One of the greatest signs of the quality of Stephin Merritt's craft is the total recognizability of his work in its various experimental iterations. Indeed, the last decade (and I'm including 69 Love Songs here because it is barely 2010) have been all about that kind of experimentation, based on the firm foundation of something that is fundamentally solid, clear, and, at times, soul-shattering. In this way, Stephin is both an auteur and an actor so talented that he can slip between characters seamlessly while leaving traces of his own discernable qualities.

All of that is to say that the early 90's totally rocked for The Magnetic Fields, and Realism makes me glad to have that sound back again. Perhaps it is a trick played by the earnestness acoustic music feigns so well, but this album is nevertheless the closest in a long time to what TMF sound like when they are not playing other characters.

While I write this, I am completely aware of the maturity that this album demonstrates that is probably derived from the last decade's experimental work. This maturity is as whimsical as it is derived from smart editing and good choices of vocalists (Shirley Simms should sing at least 50% of the band's songs, as far as I'm concerned). It would be wrong to attribute said maturity to some kind of linear progression, though. We know that the concepts of these albums are often thrown around simultaneously for years and emerge as the result of specific historical and spatial circumstances, including the band members' places of residence and the availability of certain spaces as recording studios. So while the album's perspective is clear, it is referential only to the extent that it marks a kind of vertical historicity in which threads of Holiday and Get Lost, and even more so in this album, the Charm of the Highway Strip, emerge alongside moments of referencing Distortion's themes and 69 Love Songs' variety.

I am going to stop myself before I write anything else. Buy the album and enjoy it.

1.20.2010

"I'm Claudia, the manager of The Magnetic Fields, and this is, um, my...client."

Check out Claudia and Stephin's introduction to The Magnetic Fields' upcoming album, Realism, over on their Nonesuch records page.

Stephin apparently took harp lessons to make the album. "I don't usually take lessons in anything before I play it, but it turns out the harp is kind of difficult, actually," he says. Claudia calls it "real, actual, played-with-ability harp" all over the album. Personally, I was excited about the bouzouki, but Stephin Merritt harps are good, too :)

1.19.2010

TMF 69LS comics

Still counting down the days to Realism.

To ward off the jitters, check out these pretty damn good interpretations of 69 Love Songs: How F*cking Romantic.

1.17.2010

bonus interview: ld beghtol and shirley simms

...on recording 69LS, Realism, and meeting Stephin Merritt.

Read it over at Chickfactor magazine.

And, double bonus gallery of pics of Stephin and Claudia and Daniel Handler and LD Beghtol and the whole bunch in the 90's and early 00's, from Gail O'Hara.

an interwebs hootenanny!

The Magnetic Fields' official Realism tour blog, care of M + E: We're Having a Hootennany.

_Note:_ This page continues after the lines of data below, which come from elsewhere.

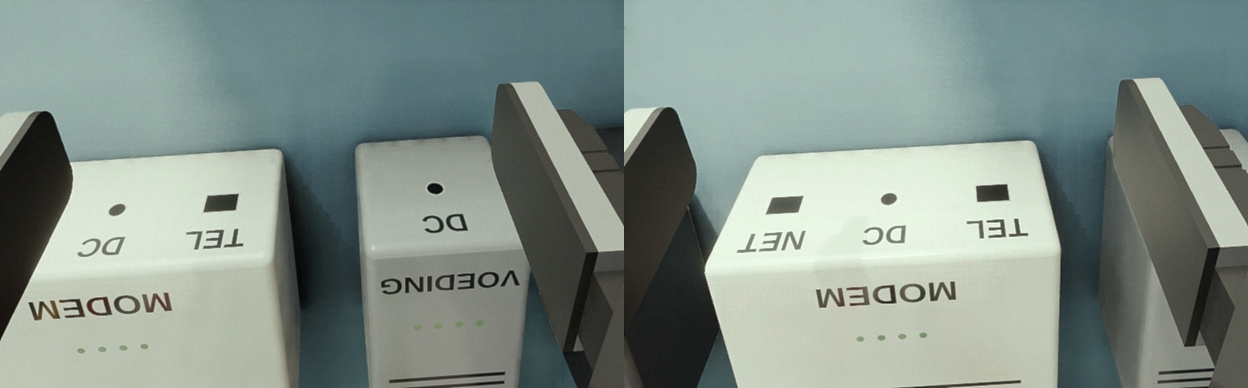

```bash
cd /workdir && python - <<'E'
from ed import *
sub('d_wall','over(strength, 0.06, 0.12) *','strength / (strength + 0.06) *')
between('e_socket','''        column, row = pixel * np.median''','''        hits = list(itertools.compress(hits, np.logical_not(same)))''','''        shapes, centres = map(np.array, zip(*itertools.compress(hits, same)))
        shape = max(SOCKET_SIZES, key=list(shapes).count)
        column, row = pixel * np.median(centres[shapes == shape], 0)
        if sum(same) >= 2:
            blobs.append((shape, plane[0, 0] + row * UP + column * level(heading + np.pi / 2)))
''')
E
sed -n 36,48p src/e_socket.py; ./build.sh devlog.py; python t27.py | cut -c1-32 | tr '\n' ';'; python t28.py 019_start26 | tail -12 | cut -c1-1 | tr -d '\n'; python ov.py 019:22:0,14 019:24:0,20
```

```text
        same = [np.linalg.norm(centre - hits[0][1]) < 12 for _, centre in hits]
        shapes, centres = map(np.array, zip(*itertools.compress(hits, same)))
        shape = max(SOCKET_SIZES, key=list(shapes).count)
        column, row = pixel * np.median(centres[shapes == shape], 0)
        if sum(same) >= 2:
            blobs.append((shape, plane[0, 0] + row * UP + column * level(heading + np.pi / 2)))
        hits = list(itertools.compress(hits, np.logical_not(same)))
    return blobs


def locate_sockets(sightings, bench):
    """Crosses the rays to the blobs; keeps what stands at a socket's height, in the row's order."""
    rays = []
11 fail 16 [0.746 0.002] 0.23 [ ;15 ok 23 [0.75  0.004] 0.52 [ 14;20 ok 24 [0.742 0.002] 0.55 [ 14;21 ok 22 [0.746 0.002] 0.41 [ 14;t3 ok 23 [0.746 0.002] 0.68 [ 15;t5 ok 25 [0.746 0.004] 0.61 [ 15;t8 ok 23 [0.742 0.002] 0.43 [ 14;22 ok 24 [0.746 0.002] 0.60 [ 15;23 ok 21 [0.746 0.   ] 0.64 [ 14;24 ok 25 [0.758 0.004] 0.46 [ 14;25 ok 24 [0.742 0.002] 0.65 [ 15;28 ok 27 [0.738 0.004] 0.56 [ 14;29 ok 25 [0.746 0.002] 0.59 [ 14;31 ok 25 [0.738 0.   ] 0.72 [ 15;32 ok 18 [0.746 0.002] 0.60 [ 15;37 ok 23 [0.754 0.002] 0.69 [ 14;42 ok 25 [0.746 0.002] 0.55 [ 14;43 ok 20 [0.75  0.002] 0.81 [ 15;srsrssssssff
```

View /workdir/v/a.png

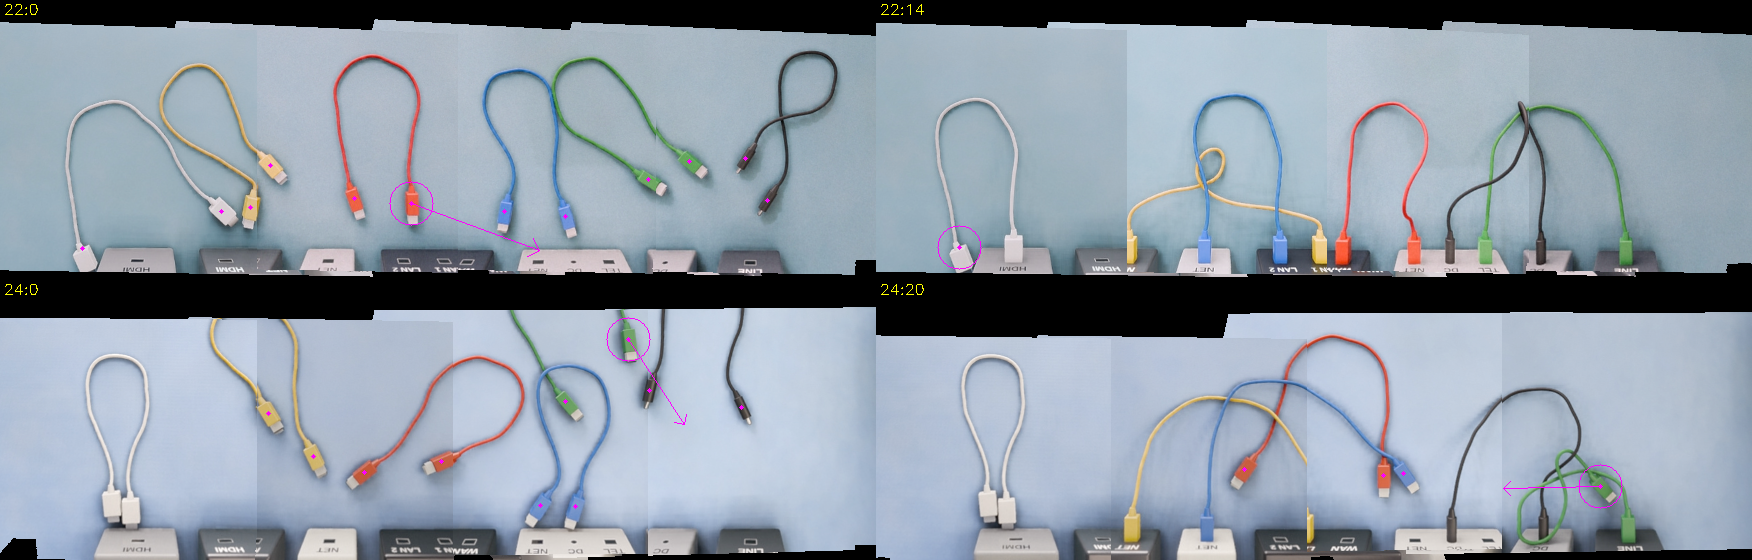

You may remember Michael and Emma's previous blogging effort for the Distortion tour. Emma's Stephin's personal assistant and together with her husband, Michael, she designs the merchandise that we will all spend a ton of money on not too long from now.

Which leads me to a very short rant: I don't understand what the male and female symbols on the Distortion/Realism covers have to do with the albums. I know both albums play with genre-bending a bit, but the gendered figures seem unnecessary. Especially because, unlike the set of posters accompanying Distortion, the Realism poster doesn't really make use of the album cover's iconography. Other than that, though, I do happen to enjoy the different shades of pink and general minimalism going on here.

Still counting down the days...

1.13.2010

nooooooo

Dear Customer;

We regret to inform you that there is a slight delay in the vinyl release of The Magnetic Fields, "Realism".

We hope to have this item to you by February 2, 2009.


Sincerely,
Nonesuch Online Customer Support

1.11.2010

You found your inner self, I found my inner fish



"Fish Sticks" has been stuck in my head for days. It reminds me, not ironically, of being in high school and listening to Fishboy on the Grapevine lake.

Buy the album from Greyday Records.

The Heligoats: Fish Sticks

More songs on the band's Myspace.

1.09.2010

The Heligoats- Fish Sticks

The Heligoats, one of my BFF's favorite bands, are a Troubled Hubble side project of sorts, though they predate it. It took awhile, but they've grown on me.

Here's a really excellent song from their upcoming album, Goodness Gracious. Hard not to swoon, isn't it?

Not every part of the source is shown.